By Claudette Roulo
American Forces Press Service
WASHINGTON, Feb. 4, 2014 – Never in his more than 50 years
of intelligence experience has the nation been beset by more crises and threats
from around the world than it now faces, Director of National Intelligence
James R. Clapper said today during a House hearing on worldwide threats.
The long list of global threats includes terrorism,
sectarian violence and radical extremism, Clapper said.
“And there are many other crises and threats around the
globe,” he added, “to include the spillover of the Syria conflict into
neighboring Lebanon and Iraq, the destabilizing flood of refugees in Jordan,
Turkey and Lebanon — now about 2.5 million people, essentially one of the
largest humanitarian disasters in a decade.”
Adding to the list of threats, Clapper said, are the
implications of the drawdown in Afghanistan, the deteriorating internal
security posture in Iraq, the growth of foreign cyber capabilities, the
proliferation of weapons of mass destruction, aggressive nation-state
intelligence efforts against the United States, an assertive Russia, a
competitive China, a dangerous and unpredictable North Korea, a challenging
Iran, the lingering ethnic divisions in the Balkans, and perpetual conflict and
extremism throughout Africa.
“I could go on with this litany, but suffice to say that we
live in a complex, dangerous world,” he said.
The intelligence community also is threatened by the fallout
from leaks by former contract employee Edward Snowden, Clapper said.
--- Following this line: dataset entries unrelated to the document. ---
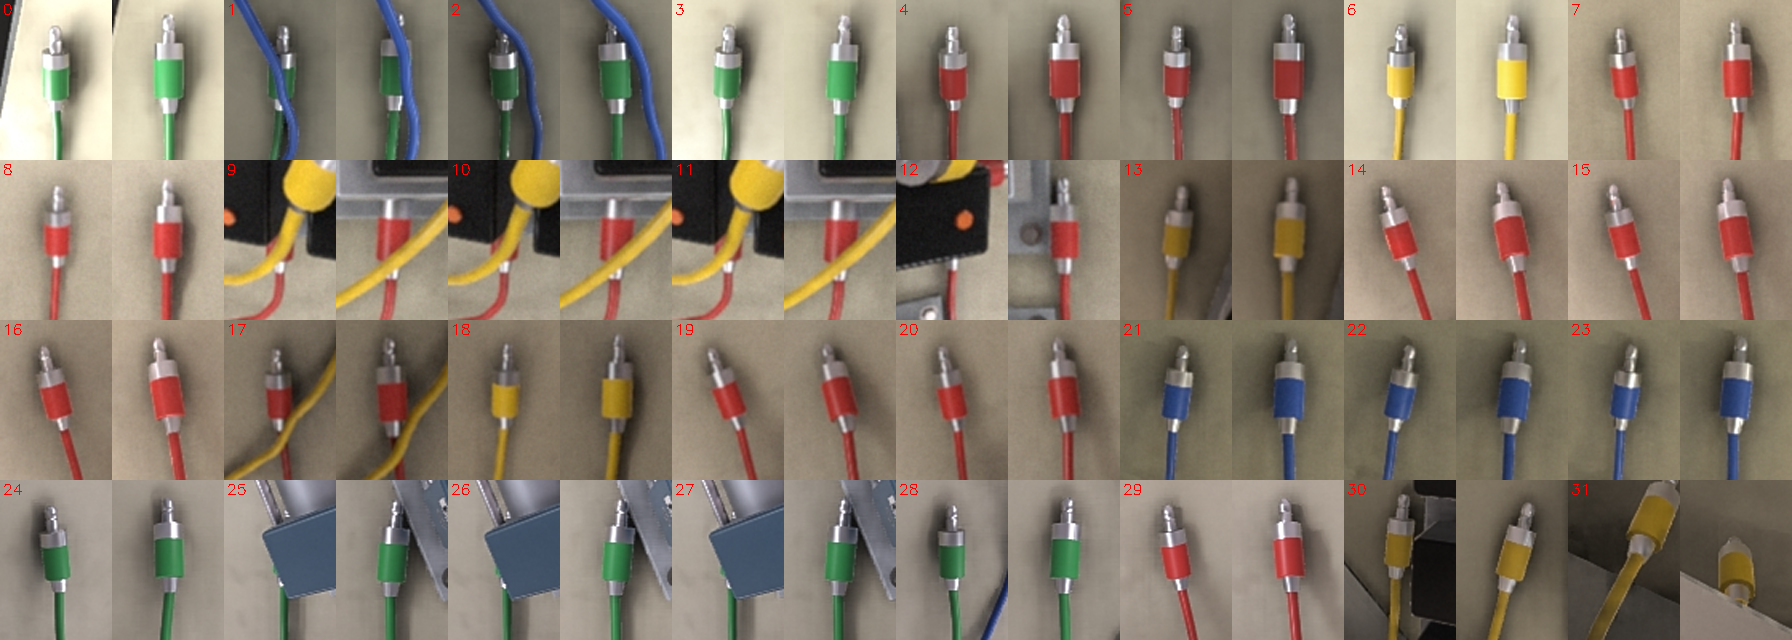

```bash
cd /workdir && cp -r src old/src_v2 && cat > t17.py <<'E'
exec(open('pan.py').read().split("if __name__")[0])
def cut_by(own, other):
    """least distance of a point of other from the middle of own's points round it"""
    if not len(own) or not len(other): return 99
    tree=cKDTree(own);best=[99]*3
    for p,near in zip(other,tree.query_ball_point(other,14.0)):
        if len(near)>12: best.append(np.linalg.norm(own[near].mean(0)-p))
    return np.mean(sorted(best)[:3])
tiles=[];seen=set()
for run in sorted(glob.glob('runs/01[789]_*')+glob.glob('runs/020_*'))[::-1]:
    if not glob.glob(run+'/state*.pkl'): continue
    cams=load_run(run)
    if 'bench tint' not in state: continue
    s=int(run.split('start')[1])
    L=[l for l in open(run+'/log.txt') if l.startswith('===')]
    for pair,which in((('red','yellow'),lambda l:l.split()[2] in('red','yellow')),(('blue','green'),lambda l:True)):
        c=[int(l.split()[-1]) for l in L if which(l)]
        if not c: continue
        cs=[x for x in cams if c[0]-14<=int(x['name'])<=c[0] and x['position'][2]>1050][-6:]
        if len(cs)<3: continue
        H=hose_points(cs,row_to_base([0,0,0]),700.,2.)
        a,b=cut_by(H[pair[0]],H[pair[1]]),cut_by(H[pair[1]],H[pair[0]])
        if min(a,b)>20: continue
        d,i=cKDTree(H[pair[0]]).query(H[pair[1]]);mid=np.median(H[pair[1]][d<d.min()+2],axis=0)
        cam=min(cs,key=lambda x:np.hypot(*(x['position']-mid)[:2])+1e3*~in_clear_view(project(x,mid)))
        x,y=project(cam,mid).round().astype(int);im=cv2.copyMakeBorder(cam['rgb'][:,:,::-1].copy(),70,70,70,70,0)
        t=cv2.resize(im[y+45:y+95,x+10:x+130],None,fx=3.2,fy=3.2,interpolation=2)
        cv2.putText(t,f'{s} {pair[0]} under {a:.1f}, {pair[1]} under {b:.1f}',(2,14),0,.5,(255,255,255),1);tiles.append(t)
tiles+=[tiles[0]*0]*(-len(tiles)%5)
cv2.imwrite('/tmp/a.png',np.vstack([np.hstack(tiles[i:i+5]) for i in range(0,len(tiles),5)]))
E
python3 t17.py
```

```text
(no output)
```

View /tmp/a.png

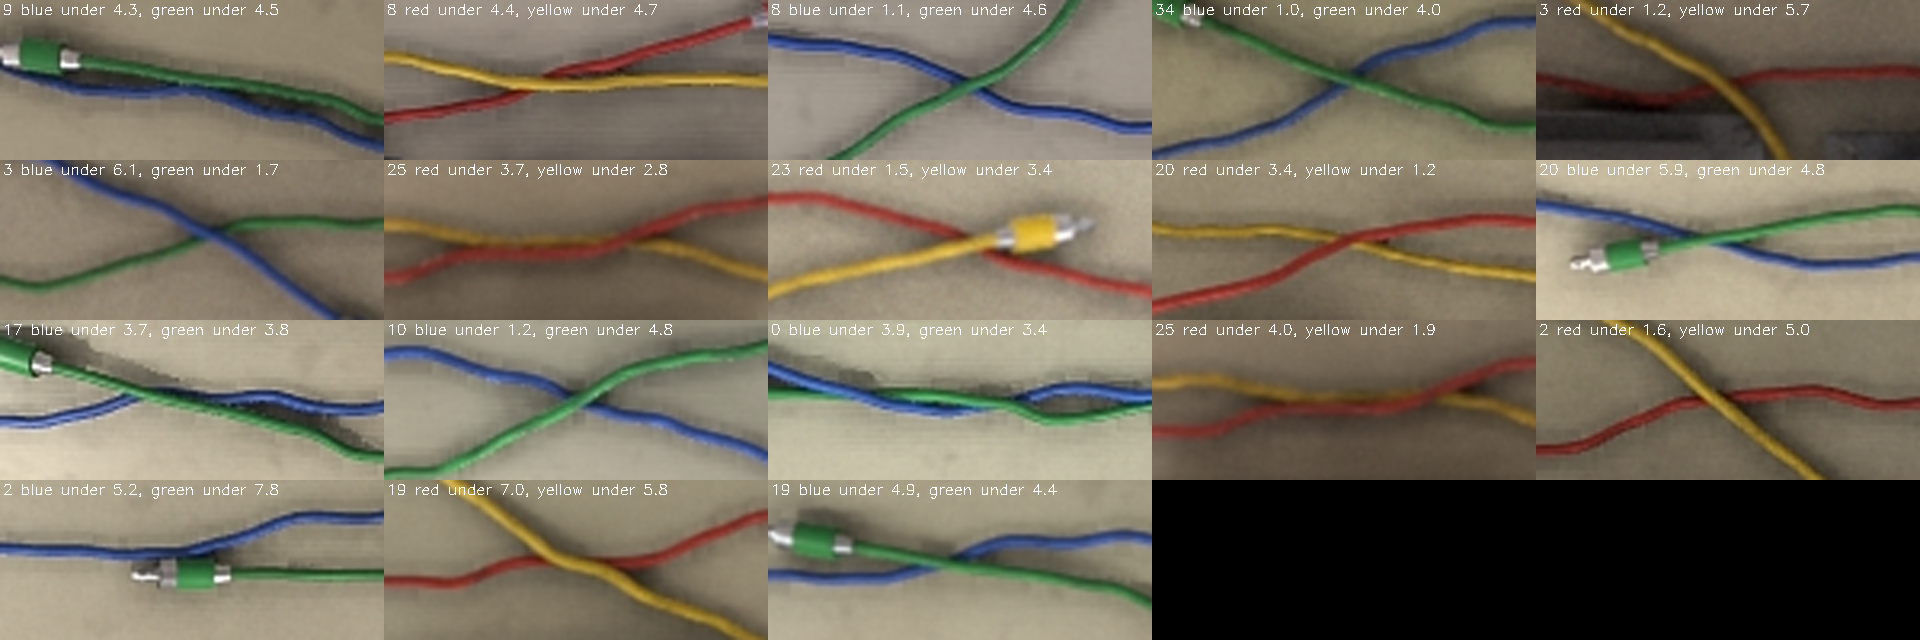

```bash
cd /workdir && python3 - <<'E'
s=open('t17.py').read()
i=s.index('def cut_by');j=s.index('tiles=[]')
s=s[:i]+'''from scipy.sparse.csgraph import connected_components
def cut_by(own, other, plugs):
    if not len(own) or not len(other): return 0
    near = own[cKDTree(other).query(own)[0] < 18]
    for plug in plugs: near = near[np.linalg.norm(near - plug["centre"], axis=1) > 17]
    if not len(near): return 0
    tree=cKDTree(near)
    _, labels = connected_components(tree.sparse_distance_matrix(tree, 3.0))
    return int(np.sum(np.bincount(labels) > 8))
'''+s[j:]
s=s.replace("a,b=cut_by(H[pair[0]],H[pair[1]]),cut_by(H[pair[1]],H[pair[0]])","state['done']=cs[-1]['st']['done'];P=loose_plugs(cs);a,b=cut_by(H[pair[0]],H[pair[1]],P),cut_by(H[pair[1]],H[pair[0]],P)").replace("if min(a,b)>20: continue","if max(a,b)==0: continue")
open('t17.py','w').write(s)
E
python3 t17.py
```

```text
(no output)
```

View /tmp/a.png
Though he
didn’t want to dwell on the debate about Snowden's motives, he added, he did
want to address the damage caused by his disclosures.
“As a consequence, in my view, this nation is less safe and
its people less secure,” he said. “What Snowden has stolen and exposed has gone
way, way beyond his professed concerns with so-called domestic surveillance
programs. As a result, we've lost critical foreign intelligence collections
sources, including some shared with us by valued partners.”
The leaks have provided terrorists and other adversaries
insight into U.S. intelligence sources, methods and tradecraft, Clapper said.
“And the insights that they are gaining are making our jobs much, much harder,”
he added.
“The stark consequences of this perfect storm are plainly
evident,” he said. “The intelligence community is going to have less capacity
to protect our nation and its allies than we've had.”
But if it’s necessary to operate with reduced capabilities
to restore the faith and confidence of the American people and their elected
representatives, Clapper said, “then we in the intelligence community will work
as hard as we can to meet the expectations before us.”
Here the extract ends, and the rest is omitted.